Daily Wrap-up: Oil gains 13 per cent but still ends below $30

Oil gains 13 per cent but still ends below $30... Scotiabank’s CEO says economy is not as bad as we think... Services will drive Canada’s post-oil economy... Canaccord Genuity cuts jobs amid $346 million loss...

Steve Randall
Oil gains 13 per cent but still ends below $30
There was a surge for US crude Friday with prices gaining almost 13 per cent on reports of potential OPEC talks and US retail data. Despite the gains the price ended the session below $30 and has suffered large losses this week.

Banks and energy stocks helped the main index of the Toronto Stock Exchange close more than 2.4 per cent higher.

Wall Street also gained with a 2 per cent gain for Dow and gains that were not far behind for the S&P and Nasdaq.

Asian markets had closed lower earlier in the day with Shanghai set to re-open Monday.
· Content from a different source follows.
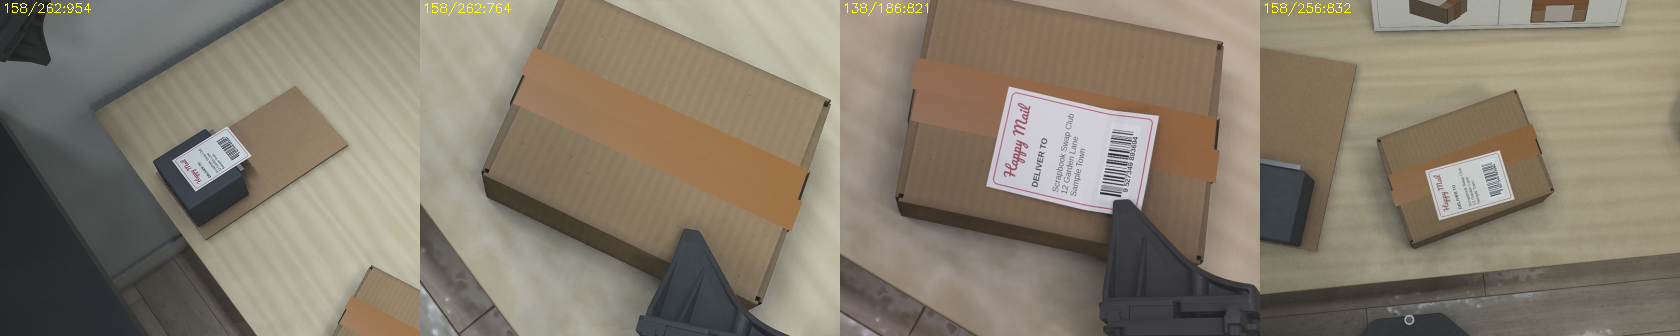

European indexes closed broadly higher with gains of around 3 per cent.
 
The S&P/TSX Composite Index closed up 293.9 (2.43 per cent)
The Dow Jones closed up 313.7 (2.00 per cent)
Oil is trending higher (Brent $32.89, WTI $29.11 at 4.30pm)
Gold is trending lower (1237.70 at 4.30pm)
The loonie is valued at U$0.7214
 
Scotiabank’s CEO says economy is not as bad as we think
The Canadian economy is doing better than some media reports suggest and that creates a negative cycle among consumers and businesses. That was the message from the chief executive of the Bank of Nova Scotia speaking to the Canadian Club of Toronto Friday. Brian Porter said that there is a disconnect between financial markets and the economy and turbulence in the markets does not necessarily mean weakness in the economy. He said that businesses are still hiring and investing.
 
Services will drive Canada’s post-oil economy
The services sector is ready to live in the post-oil economy whereas manufacturing is not. The Conference Board of Canada has considered which industries are the winners and losers of lower oil prices and a lower Canadian dollar. Manufacturing needs to invest in facilities and workers in order to grow but some may fall behind according to the report. Services such as financial and insurance, IT and transport should thrive.
 
Canaccord Genuity cuts jobs amid $346 million loss
Canaccord is cutting 7 per cent of its workforce, 125 people in Canada, UK and US, as the volatile markets make an impact. The brokerage has written down $321 million of the value of its capital assets division and posted a loss for the third quarter of 2015 of $346 million. For the fourth quarter revenue was up 9 per cent but costs also rose, by a larger amount.